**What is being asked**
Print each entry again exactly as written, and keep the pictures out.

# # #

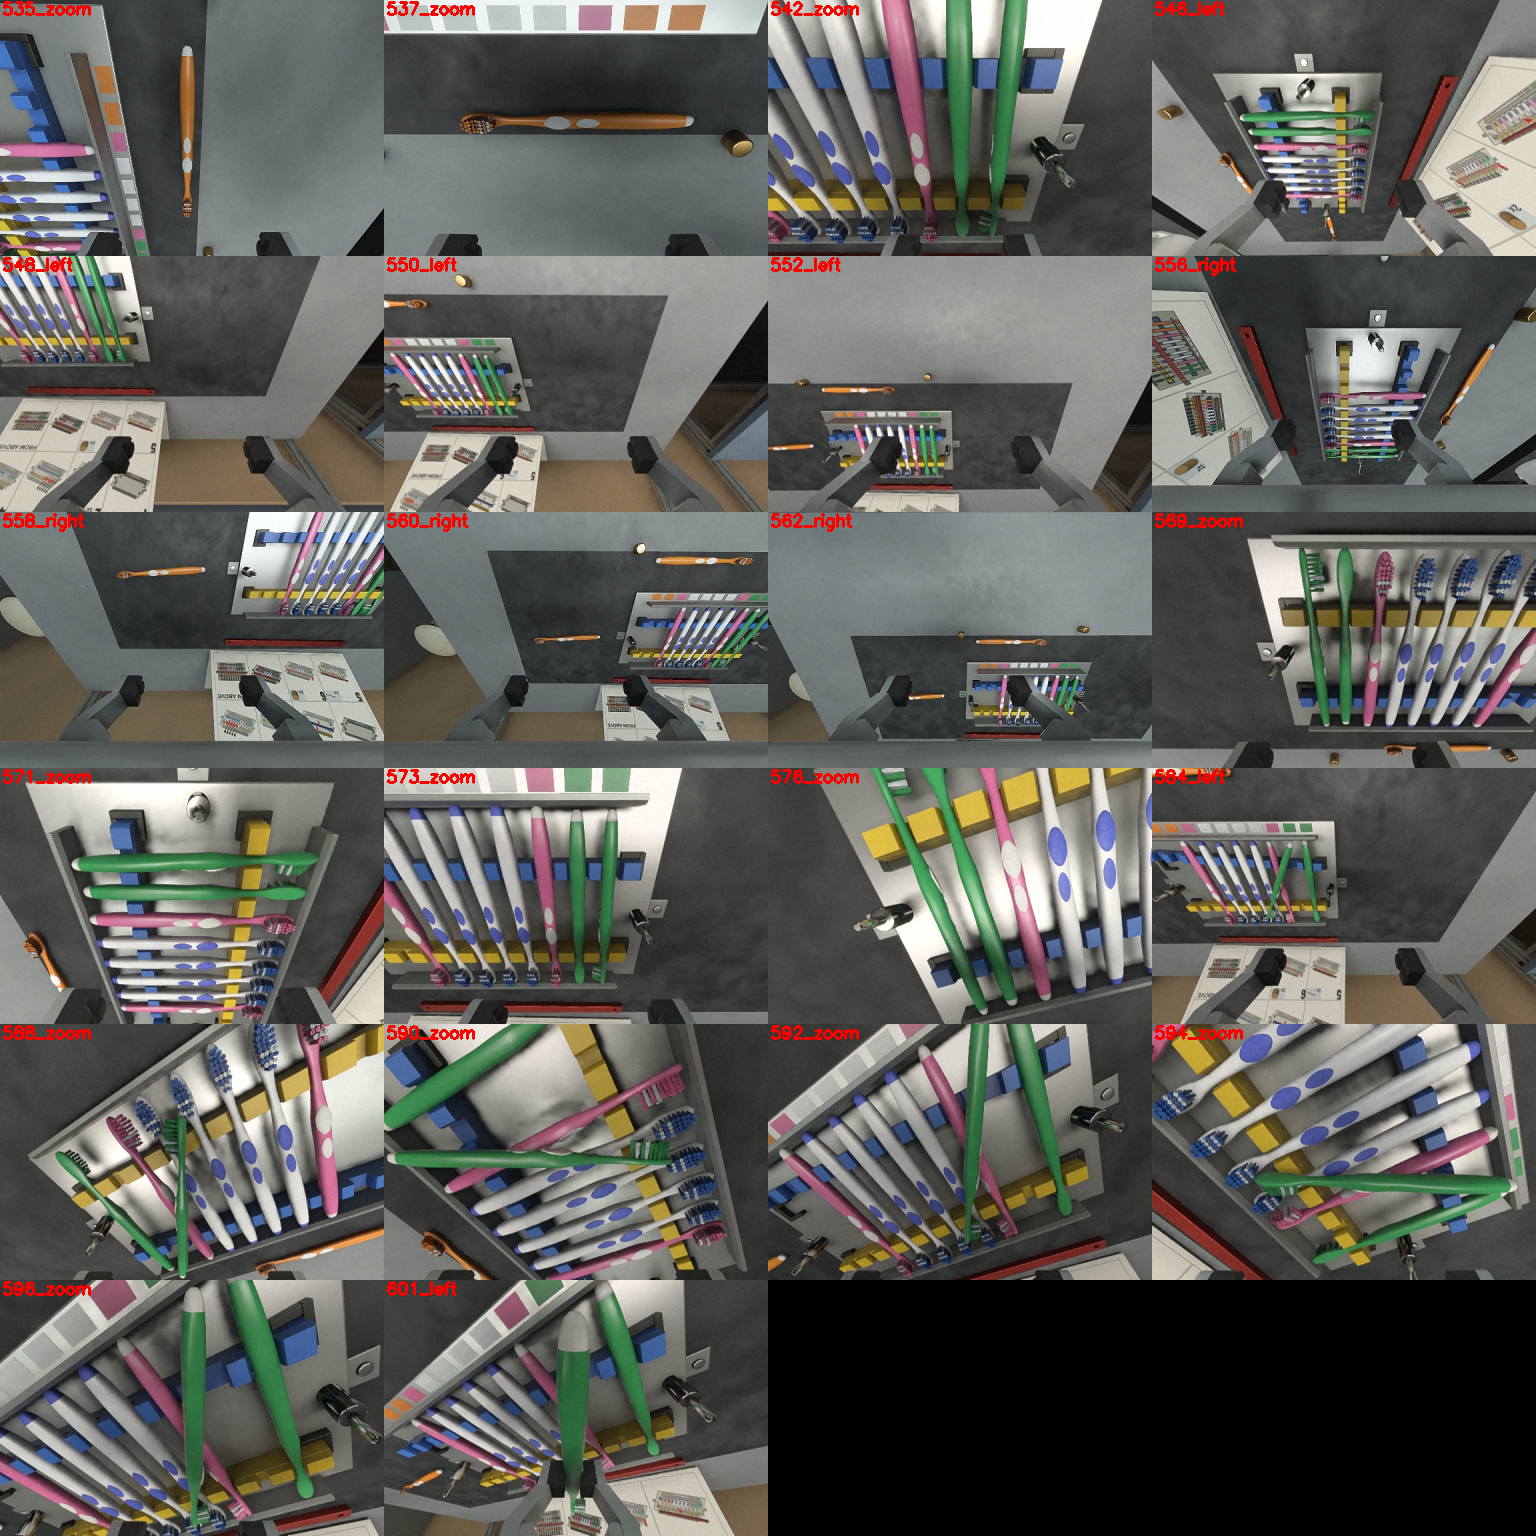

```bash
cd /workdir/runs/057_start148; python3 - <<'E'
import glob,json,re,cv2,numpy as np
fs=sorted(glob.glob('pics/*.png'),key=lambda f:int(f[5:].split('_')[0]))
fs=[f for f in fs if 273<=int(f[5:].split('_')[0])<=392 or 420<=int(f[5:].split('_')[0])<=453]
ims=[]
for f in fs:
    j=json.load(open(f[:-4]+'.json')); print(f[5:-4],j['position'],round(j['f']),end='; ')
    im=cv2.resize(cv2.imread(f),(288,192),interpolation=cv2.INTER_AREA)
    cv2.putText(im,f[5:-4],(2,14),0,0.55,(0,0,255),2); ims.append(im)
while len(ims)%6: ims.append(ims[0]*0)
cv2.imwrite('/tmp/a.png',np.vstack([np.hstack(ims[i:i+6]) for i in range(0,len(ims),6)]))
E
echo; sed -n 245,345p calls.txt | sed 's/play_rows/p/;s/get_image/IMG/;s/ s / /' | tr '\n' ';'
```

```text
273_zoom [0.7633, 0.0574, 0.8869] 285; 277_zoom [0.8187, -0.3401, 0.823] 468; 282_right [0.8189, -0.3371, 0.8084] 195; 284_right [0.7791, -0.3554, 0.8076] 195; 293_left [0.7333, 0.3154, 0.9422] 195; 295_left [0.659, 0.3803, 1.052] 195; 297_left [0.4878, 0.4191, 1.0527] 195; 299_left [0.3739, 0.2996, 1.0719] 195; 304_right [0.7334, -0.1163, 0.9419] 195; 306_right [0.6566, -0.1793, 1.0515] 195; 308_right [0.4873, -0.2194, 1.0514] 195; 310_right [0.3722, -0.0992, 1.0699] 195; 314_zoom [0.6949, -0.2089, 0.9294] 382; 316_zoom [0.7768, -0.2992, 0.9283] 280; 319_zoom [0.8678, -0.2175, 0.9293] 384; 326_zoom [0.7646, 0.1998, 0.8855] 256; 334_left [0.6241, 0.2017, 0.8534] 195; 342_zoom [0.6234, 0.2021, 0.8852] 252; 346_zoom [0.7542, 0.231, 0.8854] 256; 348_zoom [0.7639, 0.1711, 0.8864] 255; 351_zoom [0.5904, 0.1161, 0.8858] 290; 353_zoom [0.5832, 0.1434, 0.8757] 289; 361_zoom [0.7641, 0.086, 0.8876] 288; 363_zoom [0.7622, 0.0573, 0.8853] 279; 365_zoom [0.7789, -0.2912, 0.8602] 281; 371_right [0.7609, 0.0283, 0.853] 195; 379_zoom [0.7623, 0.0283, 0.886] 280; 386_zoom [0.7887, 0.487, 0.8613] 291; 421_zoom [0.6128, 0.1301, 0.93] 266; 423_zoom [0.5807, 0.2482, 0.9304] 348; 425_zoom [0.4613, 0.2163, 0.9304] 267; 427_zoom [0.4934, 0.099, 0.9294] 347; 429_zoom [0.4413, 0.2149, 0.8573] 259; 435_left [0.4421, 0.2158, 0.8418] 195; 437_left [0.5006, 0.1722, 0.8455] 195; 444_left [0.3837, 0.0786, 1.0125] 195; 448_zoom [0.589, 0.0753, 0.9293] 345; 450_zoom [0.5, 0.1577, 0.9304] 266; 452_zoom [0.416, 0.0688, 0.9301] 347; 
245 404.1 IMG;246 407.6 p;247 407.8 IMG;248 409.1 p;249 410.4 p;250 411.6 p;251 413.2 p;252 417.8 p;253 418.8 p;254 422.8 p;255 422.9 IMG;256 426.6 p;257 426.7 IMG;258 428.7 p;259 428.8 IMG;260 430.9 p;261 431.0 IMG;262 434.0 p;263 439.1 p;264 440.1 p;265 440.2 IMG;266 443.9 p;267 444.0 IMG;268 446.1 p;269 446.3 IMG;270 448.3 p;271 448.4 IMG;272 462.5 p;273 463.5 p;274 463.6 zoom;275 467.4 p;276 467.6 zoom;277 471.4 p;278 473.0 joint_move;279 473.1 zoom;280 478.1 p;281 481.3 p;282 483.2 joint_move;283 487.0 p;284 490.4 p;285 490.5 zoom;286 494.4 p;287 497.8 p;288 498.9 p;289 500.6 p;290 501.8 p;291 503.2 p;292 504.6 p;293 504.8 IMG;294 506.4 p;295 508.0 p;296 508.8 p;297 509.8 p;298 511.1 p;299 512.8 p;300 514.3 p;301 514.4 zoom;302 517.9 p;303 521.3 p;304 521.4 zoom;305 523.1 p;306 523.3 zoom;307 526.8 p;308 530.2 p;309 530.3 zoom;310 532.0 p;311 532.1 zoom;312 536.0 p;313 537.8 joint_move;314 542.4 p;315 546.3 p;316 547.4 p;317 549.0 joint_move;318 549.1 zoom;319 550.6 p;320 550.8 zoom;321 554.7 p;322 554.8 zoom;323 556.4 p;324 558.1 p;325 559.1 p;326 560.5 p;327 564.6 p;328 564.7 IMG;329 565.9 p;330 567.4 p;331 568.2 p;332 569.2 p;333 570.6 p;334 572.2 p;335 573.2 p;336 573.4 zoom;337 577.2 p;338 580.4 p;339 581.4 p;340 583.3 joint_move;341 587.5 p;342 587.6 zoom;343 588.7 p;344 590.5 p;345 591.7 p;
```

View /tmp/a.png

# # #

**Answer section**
```bash
cd /workdir/runs/057_start148; python3 - <<'E'
import glob,json,re,cv2,numpy as np
fs=sorted(glob.glob('pics/*.png'),key=lambda f:int(f[5:].split('_')[0]))
fs=[f for f in fs if 273<=int(f[5:].split('_')[0])<=392 or 420<=int(f[5:].split('_')[0])<=453]
ims=[]
for f in fs:
    j=json.load(open(f[:-4]+'.json')); print(f[5:-4],j['position'],round(j['f']),end='; ')
    im=cv2.resize(cv2.imread(f),(288,192),interpolation=cv2.INTER_AREA)
    cv2.putText(im,f[5:-4],(2,14),0,0.55,(0,0,255),2); ims.append(im)
while len(ims)%6: ims.append(ims[0]*0)
cv2.imwrite('/tmp/a.png',np.vstack([np.hstack(ims[i:i+6]) for i in range(0,len(ims),6)]))
E
echo; sed -n 245,345p calls.txt | sed 's/play_rows/p/;s/get_image/IMG/;s/ s / /' | tr '\n' ';'
```

```text
273_zoom [0.7633, 0.0574, 0.8869] 285; 277_zoom [0.8187, -0.3401, 0.823] 468; 282_right [0.8189, -0.3371, 0.8084] 195; 284_right [0.7791, -0.3554, 0.8076] 195; 293_left [0.7333, 0.3154, 0.9422] 195; 295_left [0.659, 0.3803, 1.052] 195; 297_left [0.4878, 0.4191, 1.0527] 195; 299_left [0.3739, 0.2996, 1.0719] 195; 304_right [0.7334, -0.1163, 0.9419] 195; 306_right [0.6566, -0.1793, 1.0515] 195; 308_right [0.4873, -0.2194, 1.0514] 195; 310_right [0.3722, -0.0992, 1.0699] 195; 314_zoom [0.6949, -0.2089, 0.9294] 382; 316_zoom [0.7768, -0.2992, 0.9283] 280; 319_zoom [0.8678, -0.2175, 0.9293] 384; 326_zoom [0.7646, 0.1998, 0.8855] 256; 334_left [0.6241, 0.2017, 0.8534] 195; 342_zoom [0.6234, 0.2021, 0.8852] 252; 346_zoom [0.7542, 0.231, 0.8854] 256; 348_zoom [0.7639, 0.1711, 0.8864] 255; 351_zoom [0.5904, 0.1161, 0.8858] 290; 353_zoom [0.5832, 0.1434, 0.8757] 289; 361_zoom [0.7641, 0.086, 0.8876] 288; 363_zoom [0.7622, 0.0573, 0.8853] 279; 365_zoom [0.7789, -0.2912, 0.8602] 281; 371_right [0.7609, 0.0283, 0.853] 195; 379_zoom [0.7623, 0.0283, 0.886] 280; 386_zoom [0.7887, 0.487, 0.8613] 291; 421_zoom [0.6128, 0.1301, 0.93] 266; 423_zoom [0.5807, 0.2482, 0.9304] 348; 425_zoom [0.4613, 0.2163, 0.9304] 267; 427_zoom [0.4934, 0.099, 0.9294] 347; 429_zoom [0.4413, 0.2149, 0.8573] 259; 435_left [0.4421, 0.2158, 0.8418] 195; 437_left [0.5006, 0.1722, 0.8455] 195; 444_left [0.3837, 0.0786, 1.0125] 195; 448_zoom [0.589, 0.0753, 0.9293] 345; 450_zoom [0.5, 0.1577, 0.9304] 266; 452_zoom [0.416, 0.0688, 0.9301] 347; 
245 404.1 IMG;246 407.6 p;247 407.8 IMG;248 409.1 p;249 410.4 p;250 411.6 p;251 413.2 p;252 417.8 p;253 418.8 p;254 422.8 p;255 422.9 IMG;256 426.6 p;257 426.7 IMG;258 428.7 p;259 428.8 IMG;260 430.9 p;261 431.0 IMG;262 434.0 p;263 439.1 p;264 440.1 p;265 440.2 IMG;266 443.9 p;267 444.0 IMG;268 446.1 p;269 446.3 IMG;270 448.3 p;271 448.4 IMG;272 462.5 p;273 463.5 p;274 463.6 zoom;275 467.4 p;276 467.6 zoom;277 471.4 p;278 473.0 joint_move;279 473.1 zoom;280 478.1 p;281 481.3 p;282 483.2 joint_move;283 487.0 p;284 490.4 p;285 490.5 zoom;286 494.4 p;287 497.8 p;288 498.9 p;289 500.6 p;290 501.8 p;291 503.2 p;292 504.6 p;293 504.8 IMG;294 506.4 p;295 508.0 p;296 508.8 p;297 509.8 p;298 511.1 p;299 512.8 p;300 514.3 p;301 514.4 zoom;302 517.9 p;303 521.3 p;304 521.4 zoom;305 523.1 p;306 523.3 zoom;307 526.8 p;308 530.2 p;309 530.3 zoom;310 532.0 p;311 532.1 zoom;312 536.0 p;313 537.8 joint_move;314 542.4 p;315 546.3 p;316 547.4 p;317 549.0 joint_move;318 549.1 zoom;319 550.6 p;320 550.8 zoom;321 554.7 p;322 554.8 zoom;323 556.4 p;324 558.1 p;325 559.1 p;326 560.5 p;327 564.6 p;328 564.7 IMG;329 565.9 p;330 567.4 p;331 568.2 p;332 569.2 p;333 570.6 p;334 572.2 p;335 573.2 p;336 573.4 zoom;337 577.2 p;338 580.4 p;339 581.4 p;340 583.3 joint_move;341 587.5 p;342 587.6 zoom;343 588.7 p;344 590.5 p;345 591.7 p;
```

View /tmp/a.png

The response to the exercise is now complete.